Friday, October 24, 2008

Obama Confuses Former Hotties

Report by Don Hanson, DE Chapter


After a stump speech Friday in Dover, DE, while making idle small talk with a group of “commoners” fawning over the would-be next President of the United States, Barack Obama responded to questions about former Hollywood vixen Heather Locklear (pictured right).  John Marshall, a former Dover area high school football star and current part-time janitor at his former high school, lamenting that “all the political bull[puckey] going on was too depressing to talk about,” said that it was he who initially steered Obama to the topic of Locklear.  “I always thought [Locklear] was hot, and since I have virtually nothing in common with Mr. Obama, I figured we could talk about hot chicks.”


What subsequently seeped from the Democratic Senator’s mouth shocked not only Marshall, but most of the other Obama devotees leaning on Barack’s every word.  “I think that tired old [actress] is tore up.  Yeah, [Locklear] used to be hot back when she was on The Fall Guy,” ranted Obama, “but now she looks more like that ol’ biddy (pictured left) married to John McCain.”  Following the outburst by the Presidential frontrunner, Marshall, shocked and dismayed, shook his head mournfully and muttered “what kind of idiot confuses Heather Locklear with Heather Thomas?”

Friday, October 17, 2008

Washington News In Brief

Scientists Fear Political Eruption Imminent


Report by Walter Hodges, OR Chapter


Government Seismologists cautioned Wednesday that underlying emotions stoked by political schisms are threatening to erupt in many areas of the country.  “The threat is particularly dangerous in so-called ‘battle ground’ states where the public is constantly bombarded with negative campaign ads,” says Dr. Francis Norton of the United States Geological Survey (USGS).  The USGS is suggesting that citizens avoid artificial stimulants such as caffeine and meth-amphetamines, and limiting exposure to political stimuli like political ads and that annoying guy at work with all the bumper stickers who won’t shut up about how only an idiot would vote for so-and-so.

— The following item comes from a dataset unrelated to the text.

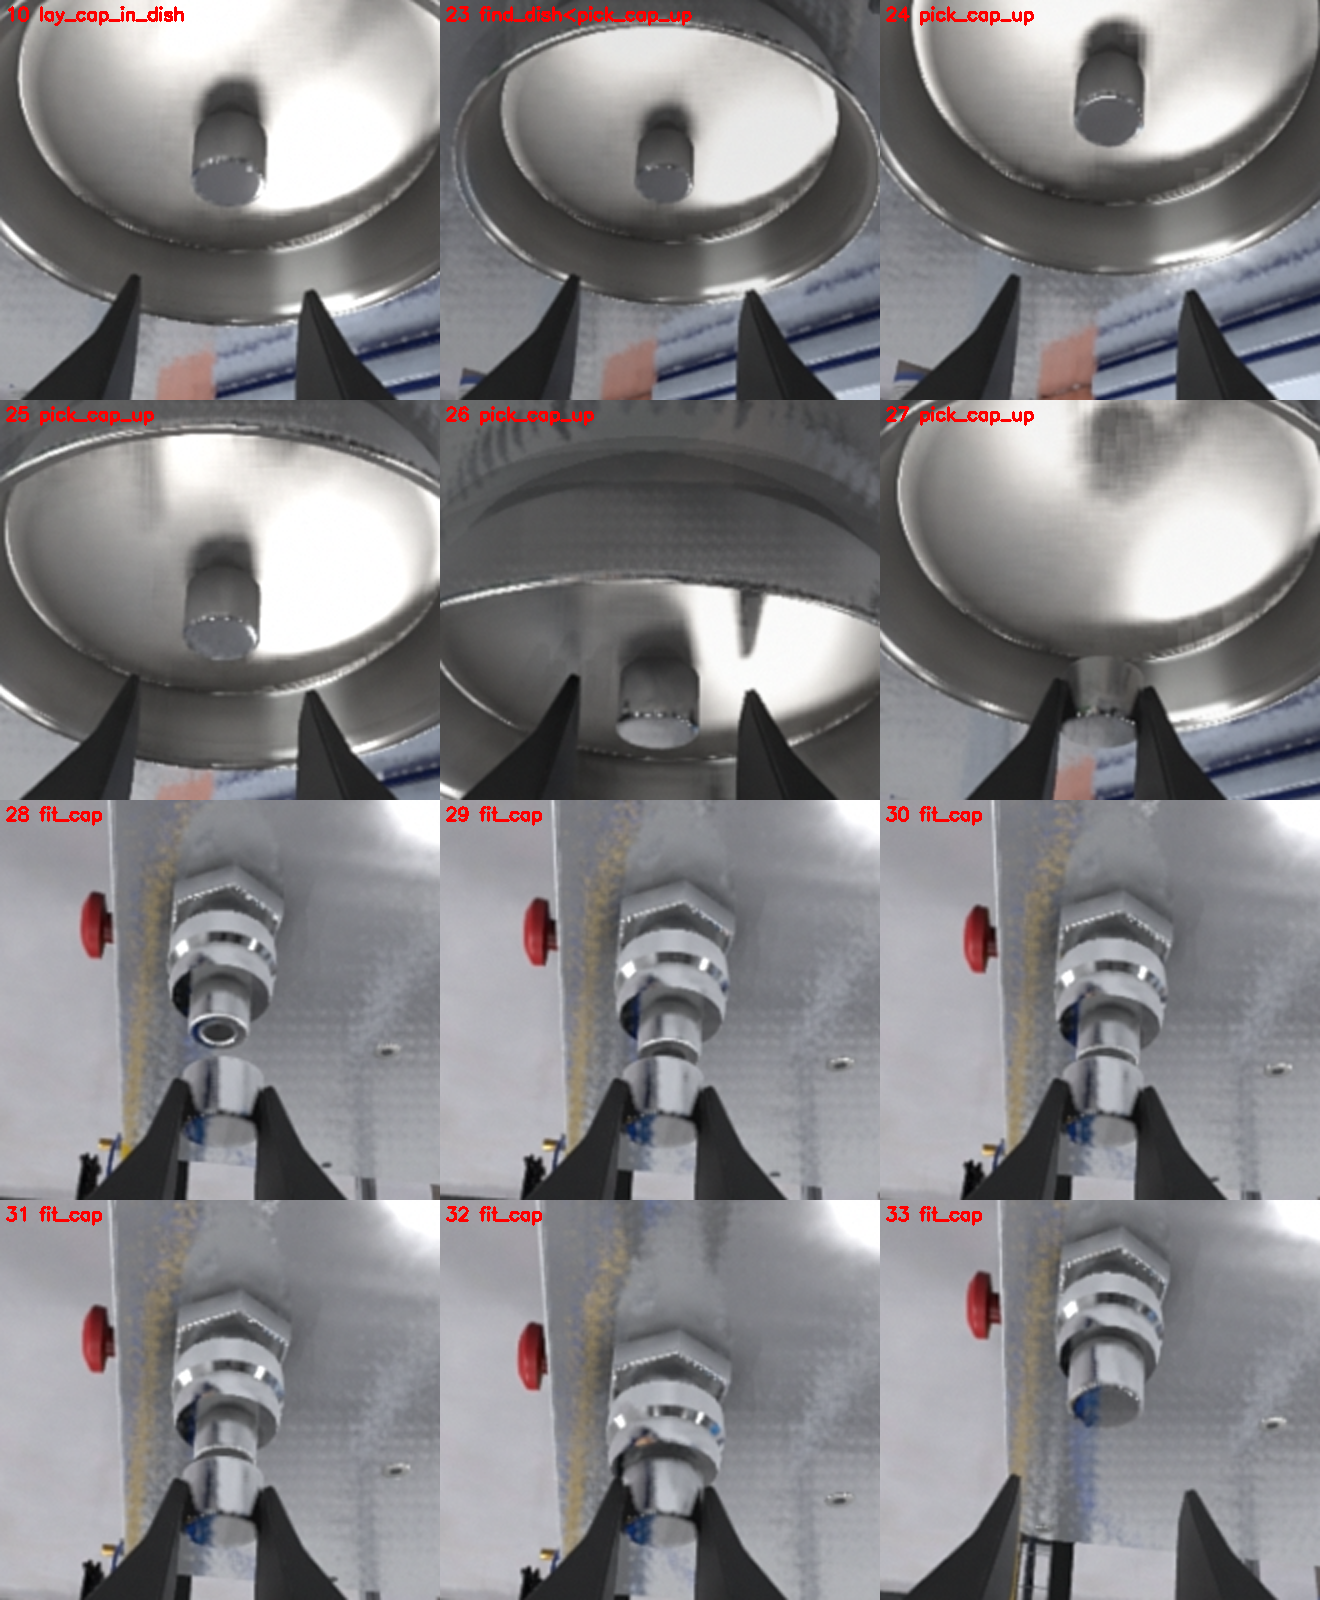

Liberals Call GOP Billboard Racist


Report by Alan Bostwick, MN Chapter


Liberal political action committee (PAC) MoveOn.Org issued a statement on Tuesday demanding that billboards recently erected by the Republican National Committee (RNC) be removed immediately.  The billboards in question point out the difference between the so called “fast lane” and “slow lane”, and bill the ad as a “Public Service Announcement”. 


MoveOn.Org called the ad campaign as racist and demeaning to both Asians and Gays.  “Everyone knows that Asians and Gays are the world’s worst drivers, and this is an obvious attack on those people groups by the hate-mongers on the Right,” says MoveOn founder Joan Blades.  RNC spokesman Bill Daniels responded to the accusations by asking, “What?!”

Sunday, October 12, 2008

Nebraska Rejects “Flat” Characterization

Report by Jon Pranteen, NE Chapter


Calling the term “flat” a “repugnant mischaracterization of the beauty hidden within the gentle contours of the Great State of Nebraska,” Governor Dave Heineman, with the backing of the Nebraska State Legislature, announced that the great plains state would no longer answer to, “hey you, the really long, boring, flat state.”  Posing with 2007 Miss Heartland, Rachel Seidel, following the announcement, Governor Heineman joked with reporters saying, “as you can plainly see, Nebraska is anything but flat!”  Heineman’s wife, also pictured, reacted to the comment with a swift elbow to the governor’s ribs.  


After a heated exchange of incoherent mumbles between Heineman and Nebraska’s First Lady, the governor unveiled a replica of new state signs that had earlier in the week been place at either end of the state on Interstate 80.  Heineman closed the evening by inviting the World to “enjoy Nebraska’s subtle,” and winking at Seidel, “and not-so subtle contours!”